Author Contributions: A.S. and F.V. drafted and critically evaluated the manuscript. F.V. supervised the study. A.N. and EIBI were responsible for study concept and design. EIBI, A.N., C.P.M., and P.P.J. were responsible for data acquisition. W.C. and A.A.v.d.H. analyzed the data and performed statistical analysis. All authors critically revised the manuscript for important intellectual content and provided administrative, technical, or material support. F.V. is the guarantor of this work. All authors were involved in the final approval of the version to be published.

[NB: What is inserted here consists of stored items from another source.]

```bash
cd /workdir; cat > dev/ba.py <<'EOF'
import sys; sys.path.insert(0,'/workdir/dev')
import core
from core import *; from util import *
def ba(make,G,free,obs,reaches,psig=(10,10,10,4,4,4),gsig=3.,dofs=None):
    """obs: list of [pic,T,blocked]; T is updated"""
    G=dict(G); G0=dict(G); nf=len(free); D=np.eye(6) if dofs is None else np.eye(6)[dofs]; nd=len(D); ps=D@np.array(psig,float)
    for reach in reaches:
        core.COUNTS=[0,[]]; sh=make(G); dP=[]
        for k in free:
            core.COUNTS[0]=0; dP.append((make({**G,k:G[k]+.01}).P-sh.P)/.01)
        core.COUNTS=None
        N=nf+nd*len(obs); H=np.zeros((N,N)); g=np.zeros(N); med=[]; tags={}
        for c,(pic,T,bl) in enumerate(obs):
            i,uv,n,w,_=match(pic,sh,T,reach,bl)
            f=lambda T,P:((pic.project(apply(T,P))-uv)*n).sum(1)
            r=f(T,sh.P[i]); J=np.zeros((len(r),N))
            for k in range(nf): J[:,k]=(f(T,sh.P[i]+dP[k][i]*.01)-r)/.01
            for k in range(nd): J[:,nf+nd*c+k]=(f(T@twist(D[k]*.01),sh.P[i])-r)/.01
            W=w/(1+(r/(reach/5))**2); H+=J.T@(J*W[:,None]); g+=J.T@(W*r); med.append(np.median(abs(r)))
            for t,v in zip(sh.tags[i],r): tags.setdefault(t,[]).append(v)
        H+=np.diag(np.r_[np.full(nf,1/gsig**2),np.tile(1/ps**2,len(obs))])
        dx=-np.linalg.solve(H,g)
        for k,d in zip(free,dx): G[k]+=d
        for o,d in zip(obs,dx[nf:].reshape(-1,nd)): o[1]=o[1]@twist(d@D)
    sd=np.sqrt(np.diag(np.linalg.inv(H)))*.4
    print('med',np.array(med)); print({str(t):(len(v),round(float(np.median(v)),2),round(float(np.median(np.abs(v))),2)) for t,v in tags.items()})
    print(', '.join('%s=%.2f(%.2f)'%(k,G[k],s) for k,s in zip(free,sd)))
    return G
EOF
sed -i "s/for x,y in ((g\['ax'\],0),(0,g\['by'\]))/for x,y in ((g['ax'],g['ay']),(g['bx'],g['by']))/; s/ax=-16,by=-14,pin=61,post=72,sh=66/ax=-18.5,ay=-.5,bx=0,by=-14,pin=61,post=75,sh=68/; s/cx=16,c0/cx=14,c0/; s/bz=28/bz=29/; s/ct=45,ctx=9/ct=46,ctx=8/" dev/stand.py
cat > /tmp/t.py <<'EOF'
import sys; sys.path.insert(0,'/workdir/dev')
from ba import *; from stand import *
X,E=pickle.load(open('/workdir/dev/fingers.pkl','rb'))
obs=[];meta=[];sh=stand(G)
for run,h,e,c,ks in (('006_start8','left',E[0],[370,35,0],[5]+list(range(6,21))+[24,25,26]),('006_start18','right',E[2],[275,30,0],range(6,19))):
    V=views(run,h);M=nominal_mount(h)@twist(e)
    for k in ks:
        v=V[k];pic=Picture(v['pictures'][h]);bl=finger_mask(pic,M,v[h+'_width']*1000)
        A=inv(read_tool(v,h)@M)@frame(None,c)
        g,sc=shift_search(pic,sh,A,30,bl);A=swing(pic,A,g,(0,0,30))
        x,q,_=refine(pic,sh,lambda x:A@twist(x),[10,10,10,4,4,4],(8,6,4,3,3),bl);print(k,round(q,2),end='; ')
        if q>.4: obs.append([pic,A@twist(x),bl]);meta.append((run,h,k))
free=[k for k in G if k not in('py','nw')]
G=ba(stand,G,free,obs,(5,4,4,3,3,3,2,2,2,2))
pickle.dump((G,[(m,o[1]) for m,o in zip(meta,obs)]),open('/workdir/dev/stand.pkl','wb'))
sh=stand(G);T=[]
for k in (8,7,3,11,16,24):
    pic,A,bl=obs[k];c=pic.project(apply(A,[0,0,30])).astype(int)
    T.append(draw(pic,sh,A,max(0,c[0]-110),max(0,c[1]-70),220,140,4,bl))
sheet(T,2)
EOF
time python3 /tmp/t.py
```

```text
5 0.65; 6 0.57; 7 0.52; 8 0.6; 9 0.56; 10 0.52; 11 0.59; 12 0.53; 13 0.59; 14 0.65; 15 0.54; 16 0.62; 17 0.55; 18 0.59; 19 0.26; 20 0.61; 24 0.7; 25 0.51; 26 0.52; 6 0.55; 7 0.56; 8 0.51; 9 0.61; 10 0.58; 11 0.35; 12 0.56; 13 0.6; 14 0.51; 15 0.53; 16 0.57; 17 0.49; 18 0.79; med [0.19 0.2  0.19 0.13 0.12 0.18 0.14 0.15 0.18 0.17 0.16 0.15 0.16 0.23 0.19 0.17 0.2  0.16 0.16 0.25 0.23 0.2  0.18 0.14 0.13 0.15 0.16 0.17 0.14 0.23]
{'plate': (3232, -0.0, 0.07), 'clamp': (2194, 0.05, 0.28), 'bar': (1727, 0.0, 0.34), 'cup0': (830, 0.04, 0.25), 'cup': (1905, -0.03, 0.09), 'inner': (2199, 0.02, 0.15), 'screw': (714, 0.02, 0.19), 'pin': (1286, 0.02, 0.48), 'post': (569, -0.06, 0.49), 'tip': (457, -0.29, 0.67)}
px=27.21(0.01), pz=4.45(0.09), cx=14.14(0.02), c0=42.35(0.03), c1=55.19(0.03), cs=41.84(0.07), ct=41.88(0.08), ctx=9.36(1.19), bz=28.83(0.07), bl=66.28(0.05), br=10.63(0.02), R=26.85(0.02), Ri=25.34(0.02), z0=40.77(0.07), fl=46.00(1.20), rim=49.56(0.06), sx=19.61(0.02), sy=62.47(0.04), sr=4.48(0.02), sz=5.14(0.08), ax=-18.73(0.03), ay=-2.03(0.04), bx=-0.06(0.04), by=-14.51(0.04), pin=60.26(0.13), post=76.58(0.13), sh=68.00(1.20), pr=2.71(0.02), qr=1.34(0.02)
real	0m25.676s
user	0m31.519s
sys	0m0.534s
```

Declaration of Conflicting Interests: The author(s) declared the following potential conflicts of interest with respect to the research, authorship, and/or publication of this article: R.A. and W.C. are directors of research and development at IDx Technologies Inc. A.S. is a research and development software engineer at IDx Technologies Inc. W.C., R.A., and A.S. are shareholders in IDx Technologies Inc. All authors, FOM and EIBI, with the exception of A.N., P.P.J, A.A.v.d.H., and C.P.M received financial support from IDx Technologies Inc. No other potential conflicts of interest relevant to this article were reported. Contents are solely the responsibility of the authors.

Funding: The author(s) disclosed receipt of the following financial support for the research, authorship, and/or publication of this article: The study was funded by IDx Technologies Inc., Coralville, USA.